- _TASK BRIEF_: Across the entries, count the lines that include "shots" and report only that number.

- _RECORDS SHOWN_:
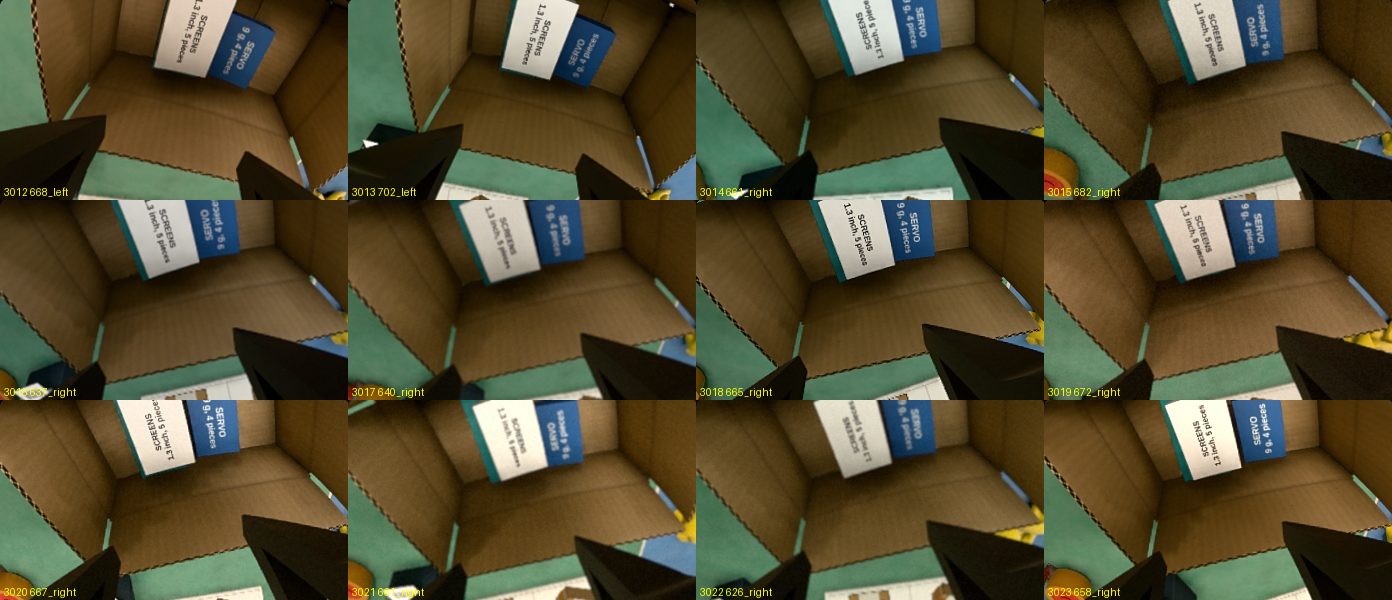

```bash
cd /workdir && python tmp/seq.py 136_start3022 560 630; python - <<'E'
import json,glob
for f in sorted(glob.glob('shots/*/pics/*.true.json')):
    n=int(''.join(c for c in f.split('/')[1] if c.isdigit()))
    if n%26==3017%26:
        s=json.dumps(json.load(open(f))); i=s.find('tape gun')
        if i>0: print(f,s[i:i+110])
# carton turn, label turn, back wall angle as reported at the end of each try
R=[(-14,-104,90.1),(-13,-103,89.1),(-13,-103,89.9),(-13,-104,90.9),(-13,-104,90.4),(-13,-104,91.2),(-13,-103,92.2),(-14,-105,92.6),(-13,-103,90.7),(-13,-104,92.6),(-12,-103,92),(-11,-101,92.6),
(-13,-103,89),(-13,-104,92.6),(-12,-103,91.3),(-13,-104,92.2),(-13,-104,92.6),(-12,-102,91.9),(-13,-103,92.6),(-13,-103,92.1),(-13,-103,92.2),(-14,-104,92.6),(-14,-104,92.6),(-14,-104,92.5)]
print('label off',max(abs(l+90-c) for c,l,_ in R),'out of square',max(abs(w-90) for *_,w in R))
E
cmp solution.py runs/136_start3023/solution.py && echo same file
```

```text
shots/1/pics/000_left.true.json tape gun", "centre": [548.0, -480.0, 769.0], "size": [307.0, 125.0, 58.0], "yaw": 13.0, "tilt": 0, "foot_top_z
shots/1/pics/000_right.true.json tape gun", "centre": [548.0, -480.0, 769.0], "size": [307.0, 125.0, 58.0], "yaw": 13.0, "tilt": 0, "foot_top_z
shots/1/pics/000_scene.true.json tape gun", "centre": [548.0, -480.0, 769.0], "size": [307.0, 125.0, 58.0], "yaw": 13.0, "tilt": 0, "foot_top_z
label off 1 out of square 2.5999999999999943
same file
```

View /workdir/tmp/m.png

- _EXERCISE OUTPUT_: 4